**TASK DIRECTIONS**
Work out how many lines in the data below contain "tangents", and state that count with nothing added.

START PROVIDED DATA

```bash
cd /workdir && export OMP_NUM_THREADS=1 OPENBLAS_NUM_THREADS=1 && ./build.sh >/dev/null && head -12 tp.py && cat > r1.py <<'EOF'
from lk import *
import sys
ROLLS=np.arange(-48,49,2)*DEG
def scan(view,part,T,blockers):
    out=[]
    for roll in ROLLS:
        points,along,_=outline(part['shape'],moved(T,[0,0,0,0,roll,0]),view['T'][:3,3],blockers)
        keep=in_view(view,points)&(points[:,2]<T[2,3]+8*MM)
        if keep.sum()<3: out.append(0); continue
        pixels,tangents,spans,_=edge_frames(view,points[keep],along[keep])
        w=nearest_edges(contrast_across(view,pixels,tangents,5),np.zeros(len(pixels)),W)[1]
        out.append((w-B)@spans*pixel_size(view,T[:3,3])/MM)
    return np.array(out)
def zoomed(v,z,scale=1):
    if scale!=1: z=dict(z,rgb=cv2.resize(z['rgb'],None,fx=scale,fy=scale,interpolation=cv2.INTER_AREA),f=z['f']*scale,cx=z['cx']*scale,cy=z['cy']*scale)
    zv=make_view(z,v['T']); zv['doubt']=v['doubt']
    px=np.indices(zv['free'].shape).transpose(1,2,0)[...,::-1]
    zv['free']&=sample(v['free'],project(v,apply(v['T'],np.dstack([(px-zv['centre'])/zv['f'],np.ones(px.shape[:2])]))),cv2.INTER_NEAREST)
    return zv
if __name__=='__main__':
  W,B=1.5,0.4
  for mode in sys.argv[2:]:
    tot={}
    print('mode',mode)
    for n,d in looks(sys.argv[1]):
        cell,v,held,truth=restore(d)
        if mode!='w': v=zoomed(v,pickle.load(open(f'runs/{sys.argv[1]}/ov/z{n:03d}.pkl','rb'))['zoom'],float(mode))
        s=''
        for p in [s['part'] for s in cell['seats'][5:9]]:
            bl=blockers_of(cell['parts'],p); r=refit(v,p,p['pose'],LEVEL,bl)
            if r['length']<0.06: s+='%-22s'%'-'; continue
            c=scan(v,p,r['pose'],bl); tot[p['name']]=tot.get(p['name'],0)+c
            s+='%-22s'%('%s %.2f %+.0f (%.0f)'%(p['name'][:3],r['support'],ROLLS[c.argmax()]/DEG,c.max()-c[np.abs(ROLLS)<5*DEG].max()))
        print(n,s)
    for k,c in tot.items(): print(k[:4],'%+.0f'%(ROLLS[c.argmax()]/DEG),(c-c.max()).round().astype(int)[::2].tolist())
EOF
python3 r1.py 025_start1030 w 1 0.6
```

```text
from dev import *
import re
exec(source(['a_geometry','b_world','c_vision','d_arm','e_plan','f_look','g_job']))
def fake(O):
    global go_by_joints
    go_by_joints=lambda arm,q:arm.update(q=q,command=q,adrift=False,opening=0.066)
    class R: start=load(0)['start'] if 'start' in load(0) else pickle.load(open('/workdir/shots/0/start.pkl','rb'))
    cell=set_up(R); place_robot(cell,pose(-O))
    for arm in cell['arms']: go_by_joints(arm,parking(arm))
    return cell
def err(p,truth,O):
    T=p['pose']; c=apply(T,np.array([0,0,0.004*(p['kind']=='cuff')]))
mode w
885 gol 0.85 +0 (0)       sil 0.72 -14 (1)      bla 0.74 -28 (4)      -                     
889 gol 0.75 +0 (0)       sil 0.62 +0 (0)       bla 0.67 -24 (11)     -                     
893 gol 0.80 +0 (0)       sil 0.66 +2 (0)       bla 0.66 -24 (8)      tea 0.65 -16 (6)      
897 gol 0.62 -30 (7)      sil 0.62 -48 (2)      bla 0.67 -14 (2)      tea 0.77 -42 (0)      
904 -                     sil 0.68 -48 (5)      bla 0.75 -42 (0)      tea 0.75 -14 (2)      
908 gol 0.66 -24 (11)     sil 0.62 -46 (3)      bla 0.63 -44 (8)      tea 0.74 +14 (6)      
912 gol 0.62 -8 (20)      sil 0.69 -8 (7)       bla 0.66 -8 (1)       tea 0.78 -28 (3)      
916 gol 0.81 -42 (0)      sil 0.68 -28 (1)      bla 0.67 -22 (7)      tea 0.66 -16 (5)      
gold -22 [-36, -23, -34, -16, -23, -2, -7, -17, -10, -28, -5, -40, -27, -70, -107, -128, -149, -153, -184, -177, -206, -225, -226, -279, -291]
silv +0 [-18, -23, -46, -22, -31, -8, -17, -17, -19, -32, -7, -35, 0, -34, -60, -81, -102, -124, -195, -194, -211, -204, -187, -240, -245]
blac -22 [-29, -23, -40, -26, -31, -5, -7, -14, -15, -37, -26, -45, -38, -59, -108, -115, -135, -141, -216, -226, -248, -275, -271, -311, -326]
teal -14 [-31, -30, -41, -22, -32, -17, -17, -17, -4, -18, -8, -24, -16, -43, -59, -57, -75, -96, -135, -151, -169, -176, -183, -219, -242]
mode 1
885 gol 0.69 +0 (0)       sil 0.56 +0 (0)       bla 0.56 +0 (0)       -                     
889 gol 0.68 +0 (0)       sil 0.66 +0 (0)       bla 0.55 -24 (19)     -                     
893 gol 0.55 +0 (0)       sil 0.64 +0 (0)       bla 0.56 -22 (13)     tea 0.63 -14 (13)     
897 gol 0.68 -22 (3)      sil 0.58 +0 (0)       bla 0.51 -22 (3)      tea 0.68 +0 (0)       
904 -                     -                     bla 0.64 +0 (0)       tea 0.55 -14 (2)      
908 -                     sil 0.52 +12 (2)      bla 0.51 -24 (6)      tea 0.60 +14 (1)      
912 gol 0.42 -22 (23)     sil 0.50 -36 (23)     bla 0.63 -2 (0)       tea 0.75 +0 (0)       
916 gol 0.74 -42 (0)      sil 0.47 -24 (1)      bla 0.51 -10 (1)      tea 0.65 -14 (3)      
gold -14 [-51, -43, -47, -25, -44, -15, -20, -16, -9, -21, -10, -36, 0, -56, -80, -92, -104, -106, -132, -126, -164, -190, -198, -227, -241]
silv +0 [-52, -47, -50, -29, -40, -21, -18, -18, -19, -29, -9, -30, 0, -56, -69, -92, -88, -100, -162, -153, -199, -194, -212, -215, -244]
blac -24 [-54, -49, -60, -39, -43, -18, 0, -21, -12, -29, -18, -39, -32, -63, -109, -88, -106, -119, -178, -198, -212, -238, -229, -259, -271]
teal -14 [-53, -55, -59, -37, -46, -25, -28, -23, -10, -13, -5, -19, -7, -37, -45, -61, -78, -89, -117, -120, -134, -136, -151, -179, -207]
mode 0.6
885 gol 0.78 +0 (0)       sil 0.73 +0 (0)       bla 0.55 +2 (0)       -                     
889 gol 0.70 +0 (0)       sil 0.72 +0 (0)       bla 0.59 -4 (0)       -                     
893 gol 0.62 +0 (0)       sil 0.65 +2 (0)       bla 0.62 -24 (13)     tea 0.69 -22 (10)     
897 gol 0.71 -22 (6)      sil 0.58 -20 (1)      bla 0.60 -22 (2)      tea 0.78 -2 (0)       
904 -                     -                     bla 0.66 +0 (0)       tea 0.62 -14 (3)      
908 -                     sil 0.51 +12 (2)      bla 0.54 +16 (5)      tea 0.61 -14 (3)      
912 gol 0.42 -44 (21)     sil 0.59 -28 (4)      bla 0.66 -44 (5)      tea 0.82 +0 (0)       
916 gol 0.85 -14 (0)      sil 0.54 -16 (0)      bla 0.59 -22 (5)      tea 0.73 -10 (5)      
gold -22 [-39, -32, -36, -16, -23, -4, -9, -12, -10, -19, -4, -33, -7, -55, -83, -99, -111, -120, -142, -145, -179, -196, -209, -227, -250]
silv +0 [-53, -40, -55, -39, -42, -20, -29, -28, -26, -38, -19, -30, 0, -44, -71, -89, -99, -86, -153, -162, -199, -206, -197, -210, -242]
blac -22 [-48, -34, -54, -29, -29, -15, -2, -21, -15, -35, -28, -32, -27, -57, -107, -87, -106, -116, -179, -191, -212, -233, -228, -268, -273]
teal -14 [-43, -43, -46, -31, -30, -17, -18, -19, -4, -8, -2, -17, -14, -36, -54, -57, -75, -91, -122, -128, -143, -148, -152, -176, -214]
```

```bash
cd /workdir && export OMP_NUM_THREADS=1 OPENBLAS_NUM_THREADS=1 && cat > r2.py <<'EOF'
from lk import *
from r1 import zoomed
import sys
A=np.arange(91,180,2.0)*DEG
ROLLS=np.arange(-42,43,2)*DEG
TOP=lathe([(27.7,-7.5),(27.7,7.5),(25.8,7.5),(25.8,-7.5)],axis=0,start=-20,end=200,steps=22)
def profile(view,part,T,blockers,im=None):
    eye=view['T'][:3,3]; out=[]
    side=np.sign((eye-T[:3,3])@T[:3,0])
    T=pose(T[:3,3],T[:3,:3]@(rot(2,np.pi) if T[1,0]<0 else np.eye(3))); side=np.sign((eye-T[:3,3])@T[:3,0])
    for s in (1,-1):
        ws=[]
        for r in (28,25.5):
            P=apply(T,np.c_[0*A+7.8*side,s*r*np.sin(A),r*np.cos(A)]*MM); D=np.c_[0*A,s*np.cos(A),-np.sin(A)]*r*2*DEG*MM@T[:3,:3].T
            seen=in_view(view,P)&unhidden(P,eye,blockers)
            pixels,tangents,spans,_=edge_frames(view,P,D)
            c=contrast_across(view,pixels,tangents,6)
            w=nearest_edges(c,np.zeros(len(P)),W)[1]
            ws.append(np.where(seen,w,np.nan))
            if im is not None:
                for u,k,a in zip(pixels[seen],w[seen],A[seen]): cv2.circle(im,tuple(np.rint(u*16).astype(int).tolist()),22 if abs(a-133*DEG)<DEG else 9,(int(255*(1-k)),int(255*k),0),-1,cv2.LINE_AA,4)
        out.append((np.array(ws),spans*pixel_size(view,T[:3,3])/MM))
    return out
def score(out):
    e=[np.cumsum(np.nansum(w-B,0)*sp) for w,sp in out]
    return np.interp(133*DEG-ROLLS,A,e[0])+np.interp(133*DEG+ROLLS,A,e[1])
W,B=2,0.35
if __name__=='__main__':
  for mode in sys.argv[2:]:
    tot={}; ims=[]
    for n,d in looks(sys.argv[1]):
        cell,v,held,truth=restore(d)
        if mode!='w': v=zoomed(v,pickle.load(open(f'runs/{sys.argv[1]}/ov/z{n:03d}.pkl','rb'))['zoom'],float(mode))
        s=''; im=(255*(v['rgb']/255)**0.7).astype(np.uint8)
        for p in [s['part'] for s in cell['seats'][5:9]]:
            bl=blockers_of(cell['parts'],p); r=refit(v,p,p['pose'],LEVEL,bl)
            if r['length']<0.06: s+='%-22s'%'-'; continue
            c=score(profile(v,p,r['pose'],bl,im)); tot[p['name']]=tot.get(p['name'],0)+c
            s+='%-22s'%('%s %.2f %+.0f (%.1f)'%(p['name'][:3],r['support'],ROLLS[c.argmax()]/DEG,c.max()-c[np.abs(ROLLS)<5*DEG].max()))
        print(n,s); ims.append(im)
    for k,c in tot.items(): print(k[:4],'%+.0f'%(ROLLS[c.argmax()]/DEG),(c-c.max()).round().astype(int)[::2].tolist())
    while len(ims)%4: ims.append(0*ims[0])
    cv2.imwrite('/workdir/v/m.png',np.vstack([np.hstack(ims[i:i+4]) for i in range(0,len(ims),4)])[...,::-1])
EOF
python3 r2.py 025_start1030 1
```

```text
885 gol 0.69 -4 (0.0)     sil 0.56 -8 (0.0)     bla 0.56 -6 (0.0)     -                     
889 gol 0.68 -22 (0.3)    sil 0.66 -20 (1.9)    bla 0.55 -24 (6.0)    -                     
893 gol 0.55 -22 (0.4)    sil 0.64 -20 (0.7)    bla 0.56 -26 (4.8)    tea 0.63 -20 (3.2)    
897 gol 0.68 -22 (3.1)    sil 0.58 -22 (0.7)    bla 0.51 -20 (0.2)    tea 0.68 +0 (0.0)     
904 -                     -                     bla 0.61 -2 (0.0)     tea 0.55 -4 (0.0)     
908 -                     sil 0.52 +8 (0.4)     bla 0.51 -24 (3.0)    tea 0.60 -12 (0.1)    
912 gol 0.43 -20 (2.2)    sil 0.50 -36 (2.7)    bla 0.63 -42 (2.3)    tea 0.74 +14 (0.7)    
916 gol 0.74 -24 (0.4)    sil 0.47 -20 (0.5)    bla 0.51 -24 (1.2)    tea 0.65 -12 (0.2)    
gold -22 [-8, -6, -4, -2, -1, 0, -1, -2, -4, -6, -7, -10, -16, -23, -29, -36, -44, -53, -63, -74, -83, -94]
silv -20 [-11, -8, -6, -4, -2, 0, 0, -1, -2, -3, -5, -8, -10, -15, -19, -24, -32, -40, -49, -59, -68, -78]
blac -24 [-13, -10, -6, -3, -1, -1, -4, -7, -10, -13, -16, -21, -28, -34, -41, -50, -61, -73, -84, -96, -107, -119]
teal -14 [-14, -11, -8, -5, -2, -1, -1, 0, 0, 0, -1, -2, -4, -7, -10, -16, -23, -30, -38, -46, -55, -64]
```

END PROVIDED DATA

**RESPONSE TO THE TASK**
4